Sula by Toni Morrison

'What are the risks of individuality in a determinedly individualistic, yet racially uniform and socially static community?'

Good question. Could be me talking about Exmouth, East Devon today. Could be Elena Ferrante talking about the working-class Naples of her dual heroines Lila and Elena.

It's Toni Morrison, writing in 2005. She is writing a new foreword to her second novel Sula. It was first published in 1973. At the time she was a single mum of two and office worker struggling to pay the rent each month. She got by with help from her friends, her childminders and her parents who took care of her children in the school holidays.She continued to write, was given the professorship of literature at Princeton University and was awarded the Nobel Prize for Literature in 1993.

Sula tells of Nel and Sula,two girls, growing to womenhood in The Bottom, Medallion in the North of the USA. The story starts in 1919. The Bottom is a country community peopled by black folks. Nel and Sula are two sides of the same women, the homebody, the wild woman, the faithful wife, the wild woman who travels from place to place, from man to man. Friendship, parting, renewal. The true story beneath the gossip and the wedding band and the ringless finger is the loving friendship between two women.

Sula employs a traditional storytelling format in a skilful and individual manner.

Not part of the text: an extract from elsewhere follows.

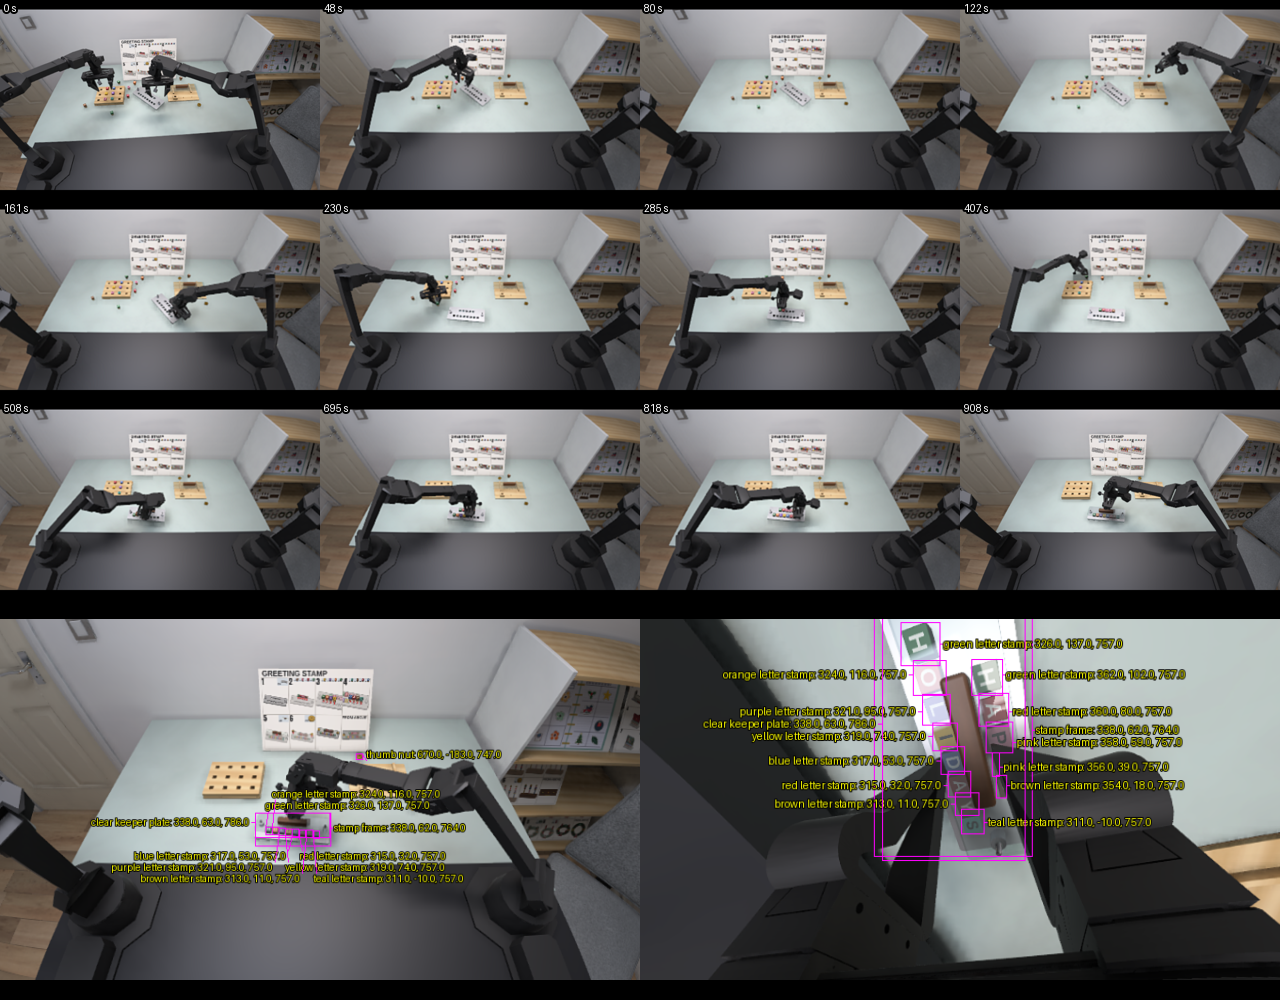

The way the people speak, how they live their lives, their sometimes astonishing even murderous decisions. Not simply a whodunnit - the mother deliberately killing her grown-up son is a small but relevant incident, not a comedy a tragedy or genre fiction, Sula is a story well told containing multitudes.

Comments

sounds like my kind of book. the background detail about Toni Morrison sounds heroic. 

 

Yes CM and the book's damn good. Strong storytelling and surprise fireworks from start to end.